Sustainable Organic Grass Farming

There is no argument about the horrors of conventional meat and fowl operations.  However, the history of mankind has always involved the consumption of animal and/or fish protein to maintain health, along with a plethora of vegetation.  This all began to go wrong when we started manipulating our environment and processing our food to benefit the manufacturers, to the detriment of the health of our population.

An argument that is often cited to support the exclusion of animal protein from our diet is the idea that animal farming contributes hugely to global warming.  There is no doubt that CAFOs (Confined Animal Farming Operations), (and I hardly call that kind of cruelty, farming), damage our environment as well as our guts, let alone the cruelty to the animals involved.

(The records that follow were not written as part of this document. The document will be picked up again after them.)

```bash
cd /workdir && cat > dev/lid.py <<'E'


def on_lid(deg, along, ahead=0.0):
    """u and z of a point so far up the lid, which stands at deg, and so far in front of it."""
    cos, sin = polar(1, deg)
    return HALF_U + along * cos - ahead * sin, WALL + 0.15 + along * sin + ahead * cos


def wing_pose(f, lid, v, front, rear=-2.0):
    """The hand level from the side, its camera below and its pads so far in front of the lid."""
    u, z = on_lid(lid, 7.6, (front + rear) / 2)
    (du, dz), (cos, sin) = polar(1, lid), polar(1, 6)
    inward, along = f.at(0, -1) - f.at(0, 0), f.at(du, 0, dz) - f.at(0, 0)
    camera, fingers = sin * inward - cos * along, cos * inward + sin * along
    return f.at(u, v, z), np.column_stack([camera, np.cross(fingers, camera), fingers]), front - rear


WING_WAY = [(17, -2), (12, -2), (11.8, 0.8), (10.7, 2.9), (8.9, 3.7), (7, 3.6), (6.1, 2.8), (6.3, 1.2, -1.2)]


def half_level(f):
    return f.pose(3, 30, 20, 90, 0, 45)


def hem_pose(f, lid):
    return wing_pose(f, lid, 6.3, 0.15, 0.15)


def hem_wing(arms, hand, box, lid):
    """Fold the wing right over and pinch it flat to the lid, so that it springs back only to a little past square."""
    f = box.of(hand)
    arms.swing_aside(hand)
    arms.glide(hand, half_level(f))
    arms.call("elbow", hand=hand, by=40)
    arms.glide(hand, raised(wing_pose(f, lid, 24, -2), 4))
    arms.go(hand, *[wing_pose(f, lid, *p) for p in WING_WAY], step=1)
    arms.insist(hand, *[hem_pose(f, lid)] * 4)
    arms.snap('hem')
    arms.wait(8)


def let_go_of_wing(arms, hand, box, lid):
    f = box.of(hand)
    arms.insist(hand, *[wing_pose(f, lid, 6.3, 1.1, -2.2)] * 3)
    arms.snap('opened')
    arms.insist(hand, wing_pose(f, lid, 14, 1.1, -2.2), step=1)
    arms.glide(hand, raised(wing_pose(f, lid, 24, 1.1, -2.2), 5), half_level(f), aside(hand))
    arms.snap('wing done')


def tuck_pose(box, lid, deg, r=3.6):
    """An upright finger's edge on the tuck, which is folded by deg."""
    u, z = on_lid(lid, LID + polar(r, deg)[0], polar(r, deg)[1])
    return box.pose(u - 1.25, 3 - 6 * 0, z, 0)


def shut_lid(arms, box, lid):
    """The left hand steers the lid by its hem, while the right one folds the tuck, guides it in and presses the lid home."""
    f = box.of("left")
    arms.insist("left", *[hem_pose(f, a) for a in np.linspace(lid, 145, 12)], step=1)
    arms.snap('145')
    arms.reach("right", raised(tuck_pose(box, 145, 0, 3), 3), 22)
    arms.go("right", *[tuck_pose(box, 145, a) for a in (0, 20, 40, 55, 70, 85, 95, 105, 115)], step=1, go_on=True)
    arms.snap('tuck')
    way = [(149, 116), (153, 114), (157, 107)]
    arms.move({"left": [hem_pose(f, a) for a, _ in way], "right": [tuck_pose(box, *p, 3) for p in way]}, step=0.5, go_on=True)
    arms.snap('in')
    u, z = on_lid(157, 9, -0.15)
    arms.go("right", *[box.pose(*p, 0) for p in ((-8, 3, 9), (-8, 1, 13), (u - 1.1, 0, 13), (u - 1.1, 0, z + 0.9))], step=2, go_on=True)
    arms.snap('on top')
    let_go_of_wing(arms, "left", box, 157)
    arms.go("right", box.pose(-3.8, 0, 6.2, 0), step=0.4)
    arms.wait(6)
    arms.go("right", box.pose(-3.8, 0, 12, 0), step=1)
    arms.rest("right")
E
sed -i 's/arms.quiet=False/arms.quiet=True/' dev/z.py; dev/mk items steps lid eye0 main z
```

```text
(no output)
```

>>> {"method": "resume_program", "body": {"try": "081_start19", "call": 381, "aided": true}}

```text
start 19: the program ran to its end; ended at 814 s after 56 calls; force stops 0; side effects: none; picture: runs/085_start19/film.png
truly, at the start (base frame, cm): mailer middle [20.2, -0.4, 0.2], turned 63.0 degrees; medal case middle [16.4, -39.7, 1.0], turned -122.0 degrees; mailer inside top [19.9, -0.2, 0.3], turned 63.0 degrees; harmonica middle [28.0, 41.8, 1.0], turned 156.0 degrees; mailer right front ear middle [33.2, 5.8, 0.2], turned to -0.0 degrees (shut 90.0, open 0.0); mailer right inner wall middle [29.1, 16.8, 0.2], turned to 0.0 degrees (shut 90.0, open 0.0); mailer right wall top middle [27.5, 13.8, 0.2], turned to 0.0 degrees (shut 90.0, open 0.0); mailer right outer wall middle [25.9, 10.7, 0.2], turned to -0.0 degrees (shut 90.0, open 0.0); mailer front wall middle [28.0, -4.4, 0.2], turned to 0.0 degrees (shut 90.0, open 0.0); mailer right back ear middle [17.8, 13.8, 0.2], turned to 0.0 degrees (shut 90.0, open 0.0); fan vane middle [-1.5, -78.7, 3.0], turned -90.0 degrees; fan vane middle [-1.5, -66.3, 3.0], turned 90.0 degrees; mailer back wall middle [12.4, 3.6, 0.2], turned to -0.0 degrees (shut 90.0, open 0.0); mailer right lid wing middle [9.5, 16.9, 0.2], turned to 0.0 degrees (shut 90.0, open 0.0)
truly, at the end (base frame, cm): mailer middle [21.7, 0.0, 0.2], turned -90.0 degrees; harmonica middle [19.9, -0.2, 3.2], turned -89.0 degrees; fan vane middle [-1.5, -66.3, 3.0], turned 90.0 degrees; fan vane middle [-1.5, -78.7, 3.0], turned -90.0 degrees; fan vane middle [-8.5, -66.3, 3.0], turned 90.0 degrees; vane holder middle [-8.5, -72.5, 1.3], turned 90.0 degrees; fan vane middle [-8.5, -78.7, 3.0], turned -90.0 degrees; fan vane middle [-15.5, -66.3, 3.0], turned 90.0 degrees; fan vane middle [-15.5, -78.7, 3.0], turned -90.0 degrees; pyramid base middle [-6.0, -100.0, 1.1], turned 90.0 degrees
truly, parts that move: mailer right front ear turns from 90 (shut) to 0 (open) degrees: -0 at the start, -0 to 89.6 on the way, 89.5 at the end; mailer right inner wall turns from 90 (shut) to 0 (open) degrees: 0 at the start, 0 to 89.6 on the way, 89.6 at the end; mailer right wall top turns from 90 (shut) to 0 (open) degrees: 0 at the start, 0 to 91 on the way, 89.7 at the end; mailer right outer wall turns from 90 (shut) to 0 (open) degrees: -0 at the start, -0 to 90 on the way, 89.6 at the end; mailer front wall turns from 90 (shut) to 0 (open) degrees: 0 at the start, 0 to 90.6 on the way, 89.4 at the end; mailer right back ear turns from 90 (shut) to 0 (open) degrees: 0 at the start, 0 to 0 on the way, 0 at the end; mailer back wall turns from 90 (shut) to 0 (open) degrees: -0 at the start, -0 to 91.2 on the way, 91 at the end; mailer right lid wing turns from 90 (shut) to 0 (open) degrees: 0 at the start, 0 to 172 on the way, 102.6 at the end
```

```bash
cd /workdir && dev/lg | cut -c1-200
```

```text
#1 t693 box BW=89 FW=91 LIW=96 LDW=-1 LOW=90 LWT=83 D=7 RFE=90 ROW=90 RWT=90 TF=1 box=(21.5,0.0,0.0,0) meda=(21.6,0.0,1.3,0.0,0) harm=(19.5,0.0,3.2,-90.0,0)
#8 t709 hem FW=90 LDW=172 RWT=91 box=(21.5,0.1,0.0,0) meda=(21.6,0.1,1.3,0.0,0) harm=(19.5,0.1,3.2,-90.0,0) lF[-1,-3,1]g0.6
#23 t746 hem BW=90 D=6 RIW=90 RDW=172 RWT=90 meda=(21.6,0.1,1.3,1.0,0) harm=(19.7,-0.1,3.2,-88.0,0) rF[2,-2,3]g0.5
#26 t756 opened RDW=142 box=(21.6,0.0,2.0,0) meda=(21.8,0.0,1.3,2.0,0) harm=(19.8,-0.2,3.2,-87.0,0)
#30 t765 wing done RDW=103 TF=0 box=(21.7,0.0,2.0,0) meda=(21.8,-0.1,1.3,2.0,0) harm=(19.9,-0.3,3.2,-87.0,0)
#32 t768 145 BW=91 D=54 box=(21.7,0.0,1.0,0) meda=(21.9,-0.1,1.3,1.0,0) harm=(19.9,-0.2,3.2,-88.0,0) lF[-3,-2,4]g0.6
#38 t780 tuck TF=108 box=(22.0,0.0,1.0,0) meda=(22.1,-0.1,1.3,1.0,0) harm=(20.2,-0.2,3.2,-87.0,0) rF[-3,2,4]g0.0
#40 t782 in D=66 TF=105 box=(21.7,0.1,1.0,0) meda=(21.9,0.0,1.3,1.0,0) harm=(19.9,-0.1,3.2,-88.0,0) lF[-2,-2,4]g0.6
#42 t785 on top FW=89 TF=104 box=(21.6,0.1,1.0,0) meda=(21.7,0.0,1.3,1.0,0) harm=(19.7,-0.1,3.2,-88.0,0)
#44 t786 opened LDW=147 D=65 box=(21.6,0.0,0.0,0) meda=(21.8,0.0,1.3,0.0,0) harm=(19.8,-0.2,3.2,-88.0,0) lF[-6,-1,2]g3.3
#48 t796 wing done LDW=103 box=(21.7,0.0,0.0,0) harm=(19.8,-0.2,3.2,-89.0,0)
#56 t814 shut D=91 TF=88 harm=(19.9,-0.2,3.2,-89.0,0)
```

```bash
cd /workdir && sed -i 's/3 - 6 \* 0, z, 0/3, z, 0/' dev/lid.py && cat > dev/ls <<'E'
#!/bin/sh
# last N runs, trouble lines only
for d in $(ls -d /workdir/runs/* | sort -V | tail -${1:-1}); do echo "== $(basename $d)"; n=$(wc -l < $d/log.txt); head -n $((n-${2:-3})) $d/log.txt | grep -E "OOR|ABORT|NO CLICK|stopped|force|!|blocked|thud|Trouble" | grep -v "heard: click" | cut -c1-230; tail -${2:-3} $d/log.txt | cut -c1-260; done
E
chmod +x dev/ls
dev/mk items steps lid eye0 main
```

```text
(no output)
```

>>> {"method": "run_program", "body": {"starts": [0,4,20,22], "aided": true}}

However all farming is not created equal!  There is a good deal of evidence to support the sequestration of carbon in the soil when grass farming is employed, where animals are raised on the diet they were meant to eat and emit less because of that diet.  In fact, grasslands are a more reliable source of sequestration than trees, according to an important resource on the topic of grazing and carbon sequestration. Further articles of interest: https://soilcarboncoalition.org/holdridge/; this one covers all sides, https://www.nytimes.com/2018/04/18/magazine/dirt-save-earth-carbon-farming-climate-change.html.

The meat contains a much healthier nutrient profile than animals fed diets that they weren’t meant to consume. One of the pioneers in successful grass farming is Joel Salatin, who has written many books on rotational grazing in a folksy, yet informational manner, one of the latest being Holy Cows and Hog Heaven. The younger generation of farmers who have followed in his footsteps have written their own tomes, one of those being Growing Tomorrow by Forrest Pritchard, .

As for our need for protein, to quote Dr. Mark Hyman: “…studies show that as you age you need more protein to prevent disease and death. It’s no wonder we evolved to eat meat.”  His podcast on the Doctor’s Farmacy with Dr. Gabrielle Lyons goes into great detail about the need for increased protein as we age, and how we can best fulfill this need.  This podcast is really worth a listen! 

Some interesting side notes for those considering the vegan diet which is heavily promoted these days: 2 articles in The Conversation by scientists on the difficulty of getting enough nutrients on this diet. Vegan diet: how your body changes from day one; and Vegan diets are adding to malnutrition in wealthy countries. We all need loads of veggies, low sugar fruits, nuts and seeds, but we also need plenty of protein that the body can easily absorb (especially those of us who are “older” – ahem!)